L’opération de Georgia Meloni a été lancée ce 16 octobre 2024. Avec cinq mois de retard sur le calendrier prévu, 16 hommes requérants d’asile, originaires d’Égypte et du Bangladesh ont été amenés par un navire de guerre italien de 80 mètres, fort d’un équipage de 60 personnes, à Shengjin, en Albanie. De là, ils ont été conduits dans un centre d’accueil. Les attendait une procédure accélérée, prévue en 28 jours. S’ils obtenaient l’asile, ils seraient ramenés en Italie. Dans le cas contraire, ils seraient transférés dans le centre de renvoi (CPR), situé dans un village voisin, où ils pourraient être retenus pour une durée allant jusqu’à 18 mois. Les centres d’accueil sont prévus pour héberger 880 personnes, le CPR compte 144 places et la prison 20. Coût total pour les contribuables italien·nes : 670 millions sur cinq ans. Le prix de la traversée maritime de trois jours pour les 16 premiers hommes: plus de 250 000 euros.


Déjà des dysfonctionnements
Cette procédure externalisée était prévue uniquement pour les hommes adultes en bonne santé. Or, le quotidien de gauche Il Manifesto annonçait déjà le lendemain que deux mineurs bengalis et deux hommes égyptiens vulnérables avaient été rapatriés par le même bateau vers l’Italie, le jour-même. Une rumeur non confirmée faisait état de la présence d’un troisième mineur.

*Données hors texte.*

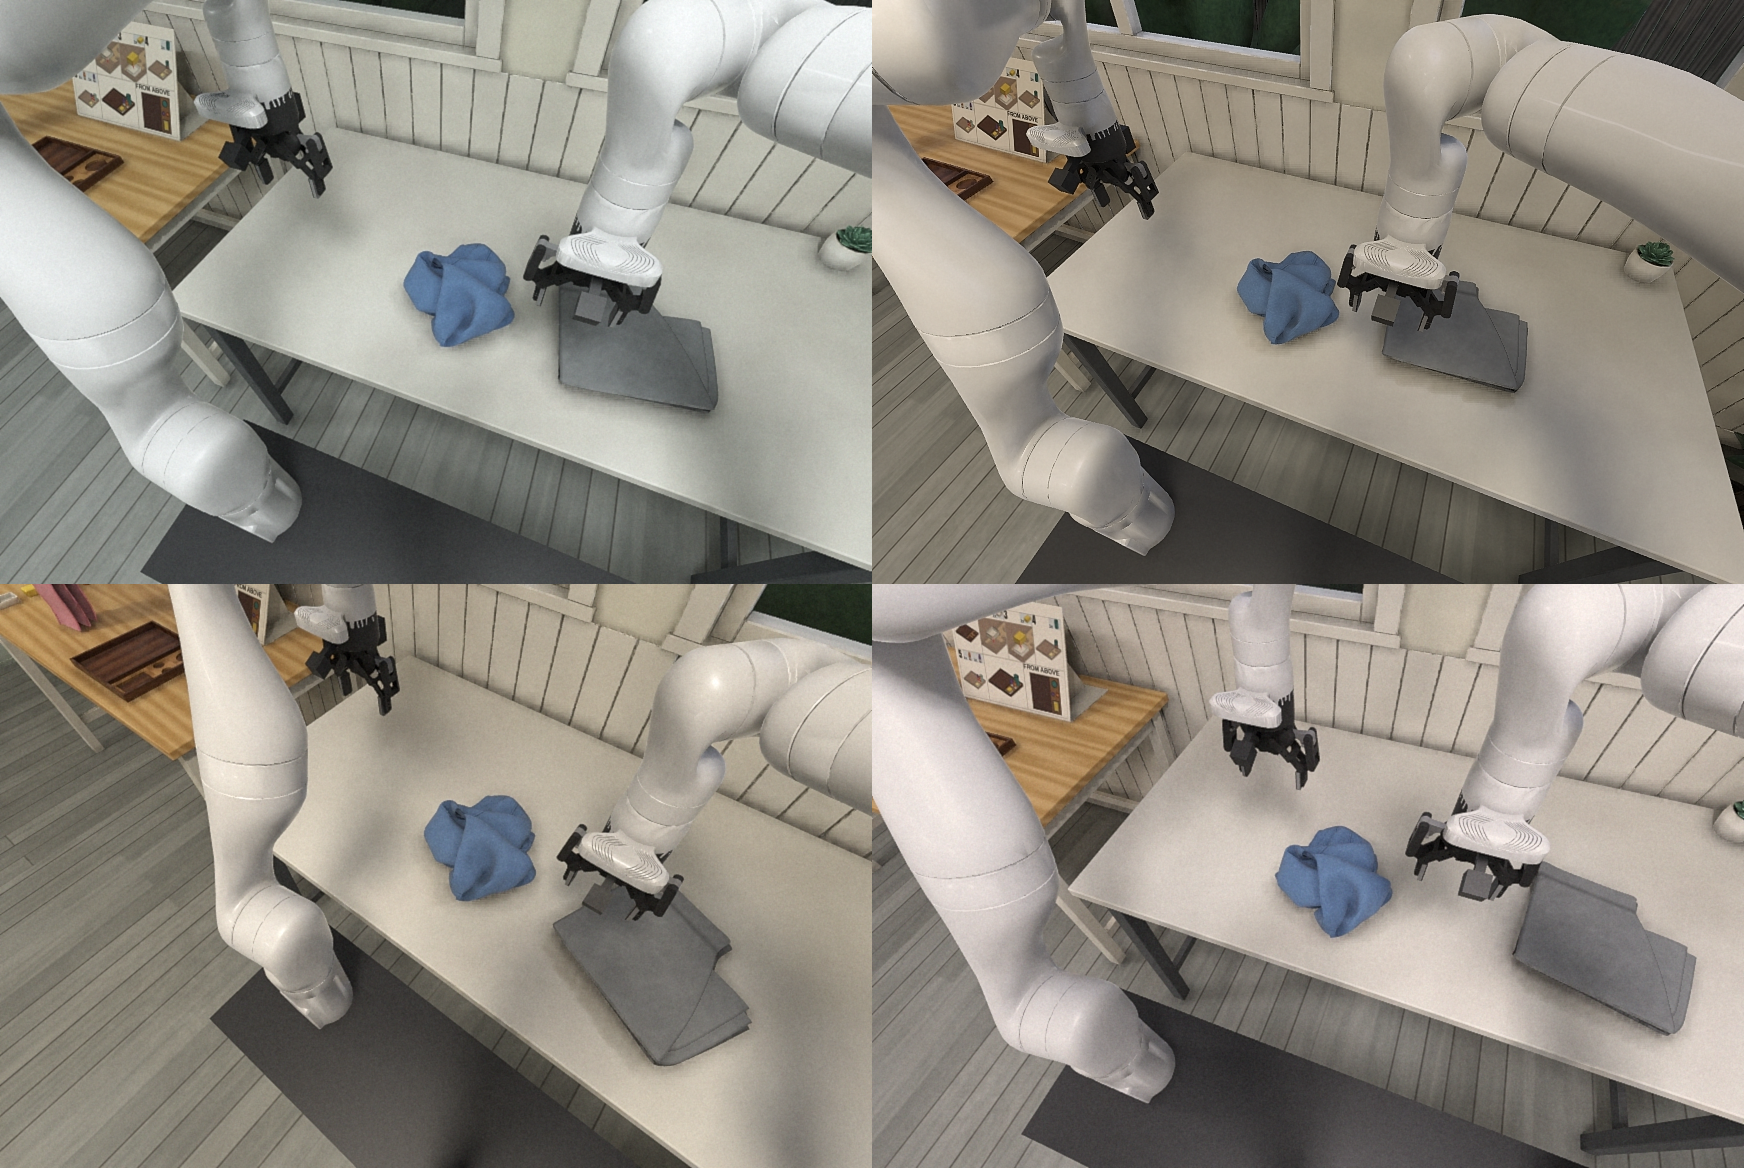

La suite ne s’est pas fait attendre : le 18 octobre, la rétention des 12 requérants d’asile restants en Albanie n’a pas été validées par le tribunal italien responsable, ils doivent donc être ramenés sur le sol italien. Un désaveu pour le gouvernement. Qui ne lâche pourtant pas l’affaire, puisque le ministre de l’Intérieur, Matteo Piantedosi déclare que le projet albanais deviendra « une loi européenne ».

 

Xénophobes européens en effervescence
De toute façon, le mal est fait, le projet Meloni va au-delà de l’opération en Albanie et a déjà fait des émules. Lors du sommet européen de Bruxelles, qui s’est tenu en même temps que le feuilleton juridique italo-albanais, les projets d’externalisation ont fusé ; de la part, entre autres des Pays-Bas, ou du Danemark, dont le gouvernement alors social-démocrate avait été le premier à avancer l’idée de sous-traiter le droit d’asile à des pays moins riches. La Suisse n’est évidemment pas en reste : Beat Jans a déclaré dernièrement ne plus être fondamentalement opposé à l’externalisation.


La justification de ce démantèlement massif des droits est toujours la même « mettre un terme à la migration irrégulière ». C’est rageant de bêtise et de méchanceté, parce que si cette migration est irrégulière, c’est parce que ces mêmes États membres européens ont soigneusement, année après année, raboté les possibilités légales des ressortissant·es extra-européen·nes d’arriver sur le sol du Vieux Continent.


The European dream ends here
La société civile, elle, était au rendez-vous de ses responsabilités. Sur le port, pour accueillir le bateau, se tenaient des activistes avec une banderole : « The European dream ends here ». Sidorela Vatnikaj explique que c’est le rêve de la jeunesse albanaise d’une Europe démocratique qui s’interrompt ici. Vatnikaj est sans doute la personne qui dans cette histoire a tenu le discours le plus sensé. Nous ne pouvons pas oublier que la Convention de Genève sur le statut de réfugié, piétinée par Meloni, est un fondement de nos démocraties, et qu’elle a été créée pour ne pas répéter les horreurs des guerres mondiales, qui ont commencé sur le continent européen. 

 

Cet article a d'abord été publié dans le Bulletin Sosf n° 4/2024.